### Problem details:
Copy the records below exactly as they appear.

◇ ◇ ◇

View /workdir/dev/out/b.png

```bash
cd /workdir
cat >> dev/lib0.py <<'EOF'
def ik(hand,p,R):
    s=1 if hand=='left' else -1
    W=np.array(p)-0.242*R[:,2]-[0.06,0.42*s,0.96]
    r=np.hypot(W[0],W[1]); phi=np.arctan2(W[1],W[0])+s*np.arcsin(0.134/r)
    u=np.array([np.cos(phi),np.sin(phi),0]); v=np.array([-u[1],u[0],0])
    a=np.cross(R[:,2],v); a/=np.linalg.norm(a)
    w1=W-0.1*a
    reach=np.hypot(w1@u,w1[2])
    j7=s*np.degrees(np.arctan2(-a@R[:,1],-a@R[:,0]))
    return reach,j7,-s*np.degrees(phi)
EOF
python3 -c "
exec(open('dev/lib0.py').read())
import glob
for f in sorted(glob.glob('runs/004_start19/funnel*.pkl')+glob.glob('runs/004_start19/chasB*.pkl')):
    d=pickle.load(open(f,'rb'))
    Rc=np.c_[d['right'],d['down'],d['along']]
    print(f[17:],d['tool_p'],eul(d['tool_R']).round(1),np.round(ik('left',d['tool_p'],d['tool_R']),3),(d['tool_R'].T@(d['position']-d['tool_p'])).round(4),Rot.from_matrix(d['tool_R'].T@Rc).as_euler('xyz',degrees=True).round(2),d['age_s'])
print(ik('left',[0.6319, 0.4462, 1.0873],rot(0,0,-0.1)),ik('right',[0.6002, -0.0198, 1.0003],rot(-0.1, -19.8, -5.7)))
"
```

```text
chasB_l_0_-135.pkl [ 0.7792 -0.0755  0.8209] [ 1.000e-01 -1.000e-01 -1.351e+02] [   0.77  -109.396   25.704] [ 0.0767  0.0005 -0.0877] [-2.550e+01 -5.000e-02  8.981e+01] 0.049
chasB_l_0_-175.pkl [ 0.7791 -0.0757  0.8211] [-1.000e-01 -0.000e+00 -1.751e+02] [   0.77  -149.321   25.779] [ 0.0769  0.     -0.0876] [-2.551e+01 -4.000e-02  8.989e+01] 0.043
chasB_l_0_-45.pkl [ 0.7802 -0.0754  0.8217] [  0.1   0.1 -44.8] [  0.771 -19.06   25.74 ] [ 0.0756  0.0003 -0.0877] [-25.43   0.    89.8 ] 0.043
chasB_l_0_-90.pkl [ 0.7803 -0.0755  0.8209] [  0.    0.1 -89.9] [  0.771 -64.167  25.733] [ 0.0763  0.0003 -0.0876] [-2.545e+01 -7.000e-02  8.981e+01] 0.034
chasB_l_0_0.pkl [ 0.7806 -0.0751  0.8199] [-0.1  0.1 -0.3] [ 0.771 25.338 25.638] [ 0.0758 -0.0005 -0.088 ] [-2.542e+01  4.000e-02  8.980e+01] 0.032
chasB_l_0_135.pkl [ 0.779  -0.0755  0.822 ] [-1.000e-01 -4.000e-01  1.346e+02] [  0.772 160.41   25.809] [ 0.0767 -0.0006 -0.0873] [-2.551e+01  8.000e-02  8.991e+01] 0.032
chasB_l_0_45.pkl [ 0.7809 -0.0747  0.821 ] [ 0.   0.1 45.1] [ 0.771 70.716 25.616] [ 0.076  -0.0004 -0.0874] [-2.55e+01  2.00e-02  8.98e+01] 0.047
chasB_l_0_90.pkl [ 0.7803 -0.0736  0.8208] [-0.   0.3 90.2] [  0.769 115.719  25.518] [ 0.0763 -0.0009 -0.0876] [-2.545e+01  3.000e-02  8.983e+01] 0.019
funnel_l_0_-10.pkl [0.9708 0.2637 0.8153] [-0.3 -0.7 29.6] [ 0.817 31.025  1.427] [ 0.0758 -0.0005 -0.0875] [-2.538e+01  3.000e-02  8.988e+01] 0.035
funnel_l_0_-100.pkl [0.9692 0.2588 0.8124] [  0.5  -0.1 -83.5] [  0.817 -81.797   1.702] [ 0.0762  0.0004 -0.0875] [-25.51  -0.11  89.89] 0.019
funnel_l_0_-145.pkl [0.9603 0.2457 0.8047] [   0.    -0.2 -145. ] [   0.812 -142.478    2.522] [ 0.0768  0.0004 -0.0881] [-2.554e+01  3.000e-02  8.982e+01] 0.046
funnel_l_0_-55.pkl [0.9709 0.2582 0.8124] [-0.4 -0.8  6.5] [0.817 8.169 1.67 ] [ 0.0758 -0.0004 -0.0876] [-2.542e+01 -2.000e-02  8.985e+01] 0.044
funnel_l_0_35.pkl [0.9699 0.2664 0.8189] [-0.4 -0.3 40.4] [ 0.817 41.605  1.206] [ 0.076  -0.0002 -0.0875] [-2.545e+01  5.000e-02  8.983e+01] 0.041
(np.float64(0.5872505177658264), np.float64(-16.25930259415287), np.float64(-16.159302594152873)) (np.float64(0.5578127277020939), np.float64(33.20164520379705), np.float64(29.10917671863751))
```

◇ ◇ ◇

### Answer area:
View /workdir/dev/out/b.png

```bash
cd /workdir
cat >> dev/lib0.py <<'EOF'
def ik(hand,p,R):
    s=1 if hand=='left' else -1
    W=np.array(p)-0.242*R[:,2]-[0.06,0.42*s,0.96]
    r=np.hypot(W[0],W[1]); phi=np.arctan2(W[1],W[0])+s*np.arcsin(0.134/r)
    u=np.array([np.cos(phi),np.sin(phi),0]); v=np.array([-u[1],u[0],0])
    a=np.cross(R[:,2],v); a/=np.linalg.norm(a)
    w1=W-0.1*a
    reach=np.hypot(w1@u,w1[2])
    j7=s*np.degrees(np.arctan2(-a@R[:,1],-a@R[:,0]))
    return reach,j7,-s*np.degrees(phi)
EOF
python3 -c "
exec(open('dev/lib0.py').read())
import glob
for f in sorted(glob.glob('runs/004_start19/funnel*.pkl')+glob.glob('runs/004_start19/chasB*.pkl')):
    d=pickle.load(open(f,'rb'))
    Rc=np.c_[d['right'],d['down'],d['along']]
    print(f[17:],d['tool_p'],eul(d['tool_R']).round(1),np.round(ik('left',d['tool_p'],d['tool_R']),3),(d['tool_R'].T@(d['position']-d['tool_p'])).round(4),Rot.from_matrix(d['tool_R'].T@Rc).as_euler('xyz',degrees=True).round(2),d['age_s'])
print(ik('left',[0.6319, 0.4462, 1.0873],rot(0,0,-0.1)),ik('right',[0.6002, -0.0198, 1.0003],rot(-0.1, -19.8, -5.7)))
"
```

```text
chasB_l_0_-135.pkl [ 0.7792 -0.0755  0.8209] [ 1.000e-01 -1.000e-01 -1.351e+02] [   0.77  -109.396   25.704] [ 0.0767  0.0005 -0.0877] [-2.550e+01 -5.000e-02  8.981e+01] 0.049
chasB_l_0_-175.pkl [ 0.7791 -0.0757  0.8211] [-1.000e-01 -0.000e+00 -1.751e+02] [   0.77  -149.321   25.779] [ 0.0769  0.     -0.0876] [-2.551e+01 -4.000e-02  8.989e+01] 0.043
chasB_l_0_-45.pkl [ 0.7802 -0.0754  0.8217] [  0.1   0.1 -44.8] [  0.771 -19.06   25.74 ] [ 0.0756  0.0003 -0.0877] [-25.43   0.    89.8 ] 0.043
chasB_l_0_-90.pkl [ 0.7803 -0.0755  0.8209] [  0.    0.1 -89.9] [  0.771 -64.167  25.733] [ 0.0763  0.0003 -0.0876] [-2.545e+01 -7.000e-02  8.981e+01] 0.034
chasB_l_0_0.pkl [ 0.7806 -0.0751  0.8199] [-0.1  0.1 -0.3] [ 0.771 25.338 25.638] [ 0.0758 -0.0005 -0.088 ] [-2.542e+01  4.000e-02  8.980e+01] 0.032
chasB_l_0_135.pkl [ 0.779  -0.0755  0.822 ] [-1.000e-01 -4.000e-01  1.346e+02] [  0.772 160.41   25.809] [ 0.0767 -0.0006 -0.0873] [-2.551e+01  8.000e-02  8.991e+01] 0.032
chasB_l_0_45.pkl [ 0.7809 -0.0747  0.821 ] [ 0.   0.1 45.1] [ 0.771 70.716 25.616] [ 0.076  -0.0004 -0.0874] [-2.55e+01  2.00e-02  8.98e+01] 0.047
chasB_l_0_90.pkl [ 0.7803 -0.0736  0.8208] [-0.   0.3 90.2] [  0.769 115.719  25.518] [ 0.0763 -0.0009 -0.0876] [-2.545e+01  3.000e-02  8.983e+01] 0.019
funnel_l_0_-10.pkl [0.9708 0.2637 0.8153] [-0.3 -0.7 29.6] [ 0.817 31.025  1.427] [ 0.0758 -0.0005 -0.0875] [-2.538e+01  3.000e-02  8.988e+01] 0.035
funnel_l_0_-100.pkl [0.9692 0.2588 0.8124] [  0.5  -0.1 -83.5] [  0.817 -81.797   1.702] [ 0.0762  0.0004 -0.0875] [-25.51  -0.11  89.89] 0.019
funnel_l_0_-145.pkl [0.9603 0.2457 0.8047] [   0.    -0.2 -145. ] [   0.812 -142.478    2.522] [ 0.0768  0.0004 -0.0881] [-2.554e+01  3.000e-02  8.982e+01] 0.046
funnel_l_0_-55.pkl [0.9709 0.2582 0.8124] [-0.4 -0.8  6.5] [0.817 8.169 1.67 ] [ 0.0758 -0.0004 -0.0876] [-2.542e+01 -2.000e-02  8.985e+01] 0.044
funnel_l_0_35.pkl [0.9699 0.2664 0.8189] [-0.4 -0.3 40.4] [ 0.817 41.605  1.206] [ 0.076  -0.0002 -0.0875] [-2.545e+01  5.000e-02  8.983e+01] 0.041
(np.float64(0.5872505177658264), np.float64(-16.25930259415287), np.float64(-16.159302594152873)) (np.float64(0.5578127277020939), np.float64(33.20164520379705), np.float64(29.10917671863751))
```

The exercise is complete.